Kedua kepala negara menilai penting untuk lebih memperdalam kerja sama di laut dan darat untuk mencegah migrasi ilegal. Erdogan juga mendukung kerja sama yang lebih erat dengan Yunani dalam memerangi terorisme.

Mereka menegaskan kembali tujuan yang sudah ditetapkan pada bulan Desember untuk menggandakan volume perdagangan bilateral menjadi USD10 miliar dalam lima tahun ke depan, serta merayakan pembentukan Dewan Ekonomi Yunani-Turki.
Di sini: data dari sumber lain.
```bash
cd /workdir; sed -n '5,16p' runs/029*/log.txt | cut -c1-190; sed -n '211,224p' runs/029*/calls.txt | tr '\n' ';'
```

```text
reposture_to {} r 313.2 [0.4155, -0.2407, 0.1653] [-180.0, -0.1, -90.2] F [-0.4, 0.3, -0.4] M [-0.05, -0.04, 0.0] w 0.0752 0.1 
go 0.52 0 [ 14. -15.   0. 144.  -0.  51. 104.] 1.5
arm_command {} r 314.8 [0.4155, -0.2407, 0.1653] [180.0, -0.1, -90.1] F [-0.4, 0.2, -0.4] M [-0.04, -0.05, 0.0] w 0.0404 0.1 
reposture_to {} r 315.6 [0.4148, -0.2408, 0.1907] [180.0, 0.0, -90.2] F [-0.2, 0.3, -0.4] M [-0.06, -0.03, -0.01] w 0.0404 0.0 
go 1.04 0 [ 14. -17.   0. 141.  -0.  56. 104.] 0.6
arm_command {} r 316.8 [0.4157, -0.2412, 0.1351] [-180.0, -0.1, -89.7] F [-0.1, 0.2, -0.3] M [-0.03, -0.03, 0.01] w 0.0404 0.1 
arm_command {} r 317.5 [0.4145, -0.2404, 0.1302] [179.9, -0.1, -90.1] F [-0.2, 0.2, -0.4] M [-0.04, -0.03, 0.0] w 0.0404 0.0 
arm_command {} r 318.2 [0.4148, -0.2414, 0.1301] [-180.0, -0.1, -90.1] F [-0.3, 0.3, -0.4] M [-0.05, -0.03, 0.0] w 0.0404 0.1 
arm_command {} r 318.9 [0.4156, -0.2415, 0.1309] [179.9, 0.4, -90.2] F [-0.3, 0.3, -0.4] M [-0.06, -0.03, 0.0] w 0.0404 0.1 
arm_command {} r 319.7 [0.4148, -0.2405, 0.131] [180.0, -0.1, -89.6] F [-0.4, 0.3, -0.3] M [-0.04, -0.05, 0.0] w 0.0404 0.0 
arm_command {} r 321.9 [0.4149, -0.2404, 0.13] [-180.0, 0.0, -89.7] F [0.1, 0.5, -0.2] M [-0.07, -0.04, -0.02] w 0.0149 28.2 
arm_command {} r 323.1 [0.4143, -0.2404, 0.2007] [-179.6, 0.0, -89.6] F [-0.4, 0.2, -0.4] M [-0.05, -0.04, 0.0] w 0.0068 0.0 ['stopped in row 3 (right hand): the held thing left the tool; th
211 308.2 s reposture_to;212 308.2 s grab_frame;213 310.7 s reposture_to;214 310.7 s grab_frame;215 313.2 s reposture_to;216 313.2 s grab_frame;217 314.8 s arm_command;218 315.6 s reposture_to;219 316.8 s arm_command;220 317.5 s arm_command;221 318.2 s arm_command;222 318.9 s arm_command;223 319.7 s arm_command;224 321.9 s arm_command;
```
Mitsotakis dan Erdogan juga menandatangani nota kerja sama dalam penanganan bencana alam, berdasarkan solidaritas timbal balik kedua negara saat terjadi gempa.

Yunani Dilanda Banjir

Kebuntuan di Siprus

Meski Erdogan berulang kali menekankan bahwa "tidak ada masalah antara Yunani dan Turki yang tidak dapat diselesaikan, tidak peduli seberapa besar masalah tersebut,” terlihat jelas bahwa kedua negara memiliki posisi yang sangat berbeda mengenai berbagai isu sentral.

Dia menyerukan "solusi yang adil” terhadap masalah Siprus, dengan merujuk pada "solusi dua negara merdeka". Bagi Yunani, Siprus dan PBB, satu-satunya solusi yang dapat diterima adalah reunifikasi total.

Erdogan menilai, "minoritas Turki” di Yunani dapat membangun "jembatan persahabatan” antara kedua bangsa. Namun pemerintah Yunani tidak mengakui minoritas Turki, melainkan hanya minoritas Muslim. Karena begitulah penduduk Turki dan Yunani digolongkan secara eksplisit dalam Perjanjian Lausanne yang mengatur hubungan kedua negara pada tahun 1923.

Namun perbedaan terbesar dirasakan dalam isu Biara Khora yang kini diubah menjadi masjid oleh Erdogan. Khora adalah gereja peninggalan era Bizantium dan berfungsi sebagai museum sejak pendirian Republik Turki. Bangunan bersejarah itu sejak lama mendapat status warisan dunia UNESCO.

Mitsotakis sempat berjanji akan membicarakan masalah ini dengan Erdogan. Setelah pertemuan, dia mengaku telah mengungkapkan keperihatinannya secara langsung, namun menegaskan pentingnya "menjaga nilai kultural dari situs ini agar bisa dikunjungi oleh semua pihak."